But FDA experts and others said the data doesn’t support that view. In closing arguments, Peter Stein, director of the Office of New Drugs at the FDA’s Center for Drug Evaluation and Research, agreed on the urgent need for a drug to reduce the incidence of premature birth, one of the leading causes of infant mortality in the United States. But he said the data indicates Makena is not that drug.
“Hope is a reason to keep looking for options that are effective,” he said. “Hope is not a reason to take a drug that has not been shown to be effective or to keep it on the market.”
The recommendations of the independent advisory panel are not binding, although the agency generally follows their advice. Removing a drug from the market is a very unusual step.
The three-day hearing was an emotional one for both members of the public and members of the Advisory Committee on Obstetrics, Reproduction and Urologic Medicines.
Several health groups supported keeping Makena on the market while more studies are done, concerned that removing it could deepen racial health disparities. “We believe that removing access will have a detrimental impact on the health of women and birth givers at risk of recurrent preterm birth and will not affect all women equally,” said Martha Nolan, senior policy advisor for HealthyWomen. , a nonprofit reproductive health group focused on helping women make informed decisions about their care.
Members of the panel, which is made up of maternal health experts, neonatologists, statisticians and other experts, recounted their distress over data from a large trial of Makena that showed no benefit for the drug when there are no good alternatives for women with high risk. to deliver early.
“I’m so disappointed. … I wish we weren’t sitting here today,” one member said.
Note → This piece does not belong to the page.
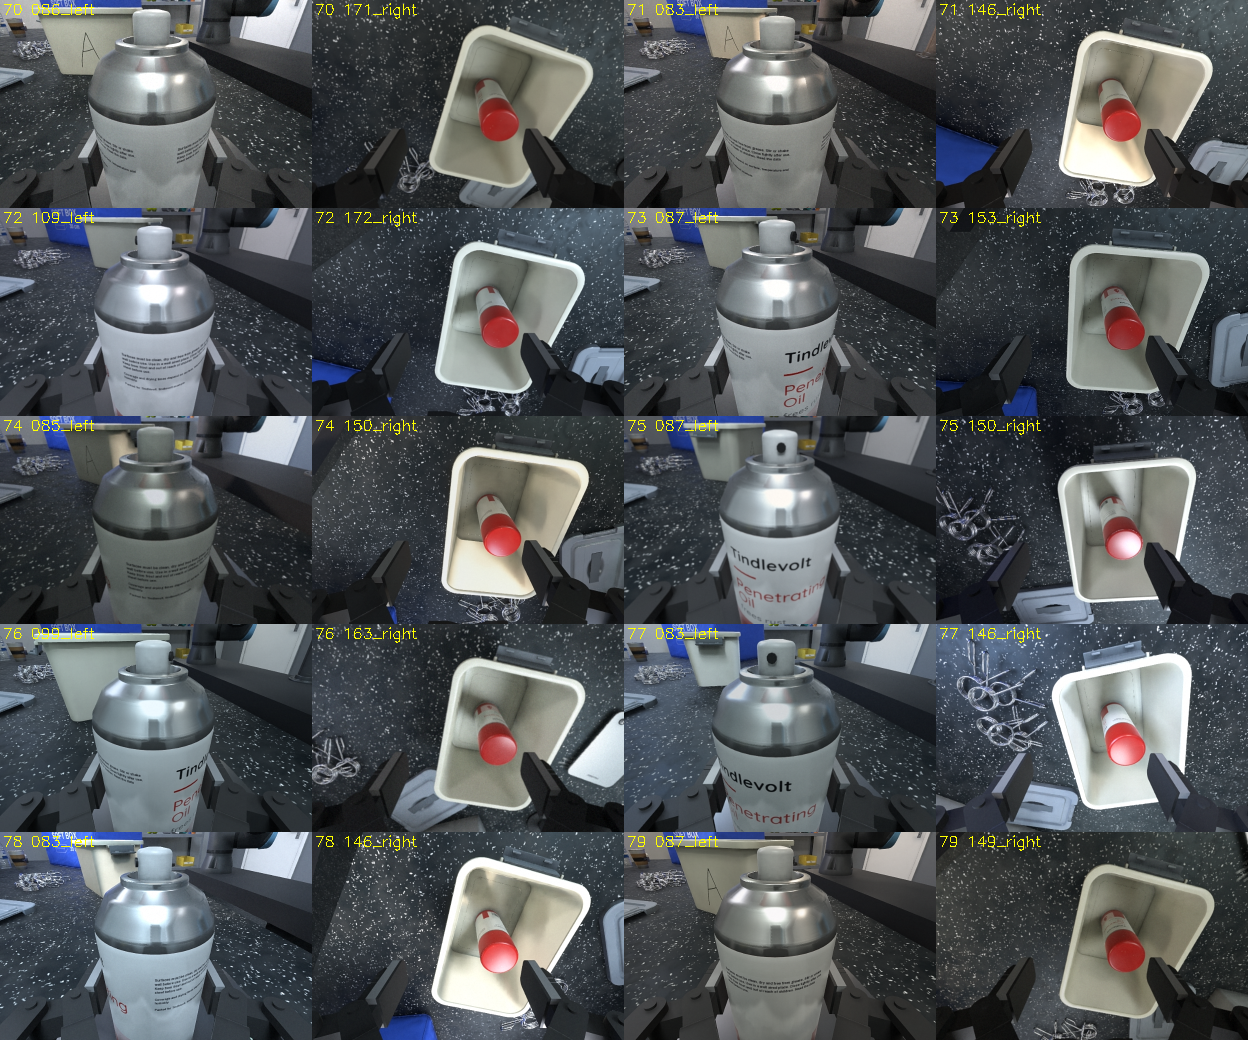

Another, Esther Eisenberg, a reproductive endocrinologist, said she supported withdrawing the drug, “but I’m very conflicted. This is a very, very difficult question.”
Cassandra Henderson, a maternal-fetal medicine specialist in New York City who was the only member of the panel to argue that the large clinical trial held promise for some subgroups of patients and who voted to keep the drug on the market, said that she was concerned about the underrepresentation of minority women on trial, as “we know that race is kind of a proxy for racism and all structural inequalities.”
Drugmaker Covis Pharma and its sponsors have argued that the study may have lost its benefit in high-risk populations in the United States because the participants were mostly Eastern European and only 7 percent black. in a presentation With the FDA, the drug company called the latest trial “flawed,” not only because of its racial demographics, but also because the population was low risk and women had access to national health care systems that differ greatly from those complex fragmented systems. system in the United States.
Raghav Chari, chief innovation officer at Covis Pharma, had testified that the company was willing to work with the agency to limit the use of Makena to only “a higher risk target population” and would also agree to stop active promotion of the drug. .
He called this a “practical approach” that would allow individual doctors, in consultation with their patients, to make decisions about whether use of the drug might be helpful.
“We are not proposing that race biologically differentiates patients,” he said Wednesday. “At the same time, it is well documented that preterm birth disproportionately affects black and other minority women in the United States. These and other social determinants of risk are factors in defining the highest-risk population in which Makena is most likely to be effective.”
But Joseph Alukal, a urologist who is director of men’s health at NewYork-Presbyterian/Columbia University Irving Medical Center, suggested that the racial inequality argument “implies that the drug is effective and implies that the drug is safe” when in fact We don’t have an answer on what.
Makena was approved by the FDA in 2011 under an accelerated approval program for drugs that treat serious conditions for which there are no treatments. Drug manufacturers are then required to conduct studies confirming the drug’s benefits in order to continue selling the drug. But the debate over the effectiveness of Makena more than a decade after its approval underlines the complexities of that program, highlighting how it can take years for the agency to remove a drug from the market even if officials believe it is ineffective.
In the case of Makena, the FDA’s Center for Drug Evaluation and Research proposed withdrawal of the market in October 2020, a move that followed a 9-7 vote by an expert advisory panel past year withdraw it from the market based on the disappointing results of a large confirmatory study. But regulatory requirements, as well as the pandemic, have slowed the process.
The FDA’s Stein argued that leaving Makena on the market for limited use “would change the intent of the fast track.” He argued that “in the absence of evidence of effectiveness, we are left only with risk. The benefit-risk balance for Makena is not favorable”.
Francesco Tallarico, head of policy and government affairs at Covis, said the company was “obviously very disappointed” with the advisory committee’s vote. The company will “continue to have a dialogue” with the FDA before making decisions about whether to move forward with a new randomized controlled trial, he said.
The FDA’s decision will not come immediately. Within 45 days of the publication of the hearing transcript, the meeting chair, Celia M. Witten, deputy director of the FDA’s Center for Biological Evaluation and Research, will publish a report on the panel’s recommendations that also contains their own views.
Then the evaluation and research center and Covis will have 45 days to comment. Later, FDA Commissioner Robert Califf and the agency’s chief scientist will review the information and make a decision, which they “plan to make … quickly,” said FDA spokeswoman Shannon Hatch.